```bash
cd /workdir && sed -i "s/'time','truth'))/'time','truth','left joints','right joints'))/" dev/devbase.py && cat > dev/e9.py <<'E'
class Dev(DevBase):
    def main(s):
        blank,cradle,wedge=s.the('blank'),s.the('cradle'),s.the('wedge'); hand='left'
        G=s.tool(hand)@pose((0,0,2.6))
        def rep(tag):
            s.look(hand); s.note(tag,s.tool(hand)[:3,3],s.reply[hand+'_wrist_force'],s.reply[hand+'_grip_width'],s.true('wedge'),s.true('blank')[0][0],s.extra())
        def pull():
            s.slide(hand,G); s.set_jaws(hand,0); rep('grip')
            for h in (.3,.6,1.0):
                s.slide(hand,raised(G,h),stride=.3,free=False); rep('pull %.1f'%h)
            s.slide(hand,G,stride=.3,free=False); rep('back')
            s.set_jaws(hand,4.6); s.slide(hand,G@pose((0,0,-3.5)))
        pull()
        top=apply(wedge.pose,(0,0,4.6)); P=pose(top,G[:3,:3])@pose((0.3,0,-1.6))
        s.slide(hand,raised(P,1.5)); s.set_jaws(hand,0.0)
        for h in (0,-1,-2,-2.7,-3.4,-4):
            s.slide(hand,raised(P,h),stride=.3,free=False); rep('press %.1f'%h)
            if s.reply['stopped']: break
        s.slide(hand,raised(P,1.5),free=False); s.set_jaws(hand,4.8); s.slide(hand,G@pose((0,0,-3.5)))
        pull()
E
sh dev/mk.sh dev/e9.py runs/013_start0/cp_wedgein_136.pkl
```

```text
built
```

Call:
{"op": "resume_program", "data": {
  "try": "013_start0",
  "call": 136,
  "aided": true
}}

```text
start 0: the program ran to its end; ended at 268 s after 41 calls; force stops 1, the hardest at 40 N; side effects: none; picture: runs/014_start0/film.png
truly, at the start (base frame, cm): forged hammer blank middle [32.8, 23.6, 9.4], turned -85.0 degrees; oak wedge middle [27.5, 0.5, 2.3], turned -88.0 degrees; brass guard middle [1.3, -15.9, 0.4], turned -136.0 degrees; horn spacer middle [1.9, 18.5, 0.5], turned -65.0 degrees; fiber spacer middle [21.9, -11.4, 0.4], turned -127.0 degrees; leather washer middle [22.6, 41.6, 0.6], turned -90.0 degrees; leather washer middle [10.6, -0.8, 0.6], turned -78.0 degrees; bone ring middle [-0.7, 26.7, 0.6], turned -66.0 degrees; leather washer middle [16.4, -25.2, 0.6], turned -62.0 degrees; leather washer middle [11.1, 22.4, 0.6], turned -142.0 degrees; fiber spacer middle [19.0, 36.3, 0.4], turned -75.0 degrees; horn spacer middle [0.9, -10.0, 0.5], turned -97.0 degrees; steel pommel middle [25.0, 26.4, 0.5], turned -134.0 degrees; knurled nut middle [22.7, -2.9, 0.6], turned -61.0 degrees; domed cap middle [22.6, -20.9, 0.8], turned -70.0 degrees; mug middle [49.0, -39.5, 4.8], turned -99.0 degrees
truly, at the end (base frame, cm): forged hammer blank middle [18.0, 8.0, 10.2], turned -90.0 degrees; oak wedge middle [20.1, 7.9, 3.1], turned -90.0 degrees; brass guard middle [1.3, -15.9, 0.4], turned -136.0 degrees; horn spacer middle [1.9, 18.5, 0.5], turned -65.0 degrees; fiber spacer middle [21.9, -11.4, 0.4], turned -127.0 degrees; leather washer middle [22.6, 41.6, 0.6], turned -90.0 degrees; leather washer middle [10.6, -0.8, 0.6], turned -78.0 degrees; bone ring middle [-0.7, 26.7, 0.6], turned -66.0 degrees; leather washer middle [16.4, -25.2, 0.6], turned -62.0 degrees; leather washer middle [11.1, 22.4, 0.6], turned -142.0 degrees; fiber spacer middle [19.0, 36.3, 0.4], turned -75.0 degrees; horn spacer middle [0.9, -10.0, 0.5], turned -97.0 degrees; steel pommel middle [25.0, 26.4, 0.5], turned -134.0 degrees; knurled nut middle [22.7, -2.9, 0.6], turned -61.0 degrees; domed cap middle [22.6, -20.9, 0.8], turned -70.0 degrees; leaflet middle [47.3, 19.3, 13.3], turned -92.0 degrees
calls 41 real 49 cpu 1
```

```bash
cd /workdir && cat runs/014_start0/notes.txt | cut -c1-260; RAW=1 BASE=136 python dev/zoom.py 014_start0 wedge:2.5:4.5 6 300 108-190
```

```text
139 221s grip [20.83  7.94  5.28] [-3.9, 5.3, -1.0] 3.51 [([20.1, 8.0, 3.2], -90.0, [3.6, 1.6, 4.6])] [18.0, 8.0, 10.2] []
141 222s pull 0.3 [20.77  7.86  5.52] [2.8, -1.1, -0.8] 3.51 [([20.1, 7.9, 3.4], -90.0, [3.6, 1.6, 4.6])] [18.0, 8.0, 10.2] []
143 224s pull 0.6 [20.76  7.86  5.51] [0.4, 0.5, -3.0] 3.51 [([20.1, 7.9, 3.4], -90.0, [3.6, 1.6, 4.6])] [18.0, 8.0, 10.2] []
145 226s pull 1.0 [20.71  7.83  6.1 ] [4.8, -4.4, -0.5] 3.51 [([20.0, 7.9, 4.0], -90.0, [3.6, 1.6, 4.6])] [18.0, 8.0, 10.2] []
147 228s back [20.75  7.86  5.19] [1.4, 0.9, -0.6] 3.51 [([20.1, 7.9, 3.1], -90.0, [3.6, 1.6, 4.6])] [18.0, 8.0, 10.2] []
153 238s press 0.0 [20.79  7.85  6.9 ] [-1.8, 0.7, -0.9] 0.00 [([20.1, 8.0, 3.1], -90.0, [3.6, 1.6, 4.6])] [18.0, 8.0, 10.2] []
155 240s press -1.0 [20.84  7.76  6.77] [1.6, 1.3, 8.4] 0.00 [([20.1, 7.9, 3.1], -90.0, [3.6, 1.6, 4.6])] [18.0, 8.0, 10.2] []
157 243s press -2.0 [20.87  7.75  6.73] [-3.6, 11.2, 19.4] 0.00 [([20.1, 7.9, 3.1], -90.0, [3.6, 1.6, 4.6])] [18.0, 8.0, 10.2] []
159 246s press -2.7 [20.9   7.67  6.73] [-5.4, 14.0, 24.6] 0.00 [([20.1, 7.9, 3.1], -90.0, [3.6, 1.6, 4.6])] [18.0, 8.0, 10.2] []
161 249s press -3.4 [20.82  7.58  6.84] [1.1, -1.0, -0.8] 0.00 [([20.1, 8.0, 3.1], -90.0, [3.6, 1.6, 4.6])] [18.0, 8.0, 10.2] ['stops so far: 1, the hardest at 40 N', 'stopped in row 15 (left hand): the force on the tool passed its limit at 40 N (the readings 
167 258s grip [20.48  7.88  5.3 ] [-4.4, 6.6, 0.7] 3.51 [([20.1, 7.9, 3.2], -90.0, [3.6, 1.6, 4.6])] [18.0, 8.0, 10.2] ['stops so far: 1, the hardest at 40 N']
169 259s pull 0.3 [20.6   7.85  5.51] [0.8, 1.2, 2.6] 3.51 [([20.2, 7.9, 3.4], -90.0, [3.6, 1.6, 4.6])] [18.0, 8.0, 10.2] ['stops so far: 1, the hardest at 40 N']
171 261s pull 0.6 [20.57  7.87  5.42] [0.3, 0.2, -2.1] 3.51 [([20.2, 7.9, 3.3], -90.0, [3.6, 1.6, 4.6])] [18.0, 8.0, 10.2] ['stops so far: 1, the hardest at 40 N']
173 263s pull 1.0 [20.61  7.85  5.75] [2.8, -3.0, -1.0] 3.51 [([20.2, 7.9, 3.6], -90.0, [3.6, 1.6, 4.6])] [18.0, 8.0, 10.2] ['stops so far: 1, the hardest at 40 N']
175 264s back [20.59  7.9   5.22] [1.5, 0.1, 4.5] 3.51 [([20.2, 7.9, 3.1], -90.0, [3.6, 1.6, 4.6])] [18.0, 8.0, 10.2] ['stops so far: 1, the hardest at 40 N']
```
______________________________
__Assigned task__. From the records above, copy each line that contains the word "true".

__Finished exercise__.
            s.look(hand); s.note(tag,s.tool(hand)[:3,3],s.reply[hand+'_wrist_force'],s.reply[hand+'_grip_width'],s.true('wedge'),s.true('blank')[0][0],s.extra())
  "aided": true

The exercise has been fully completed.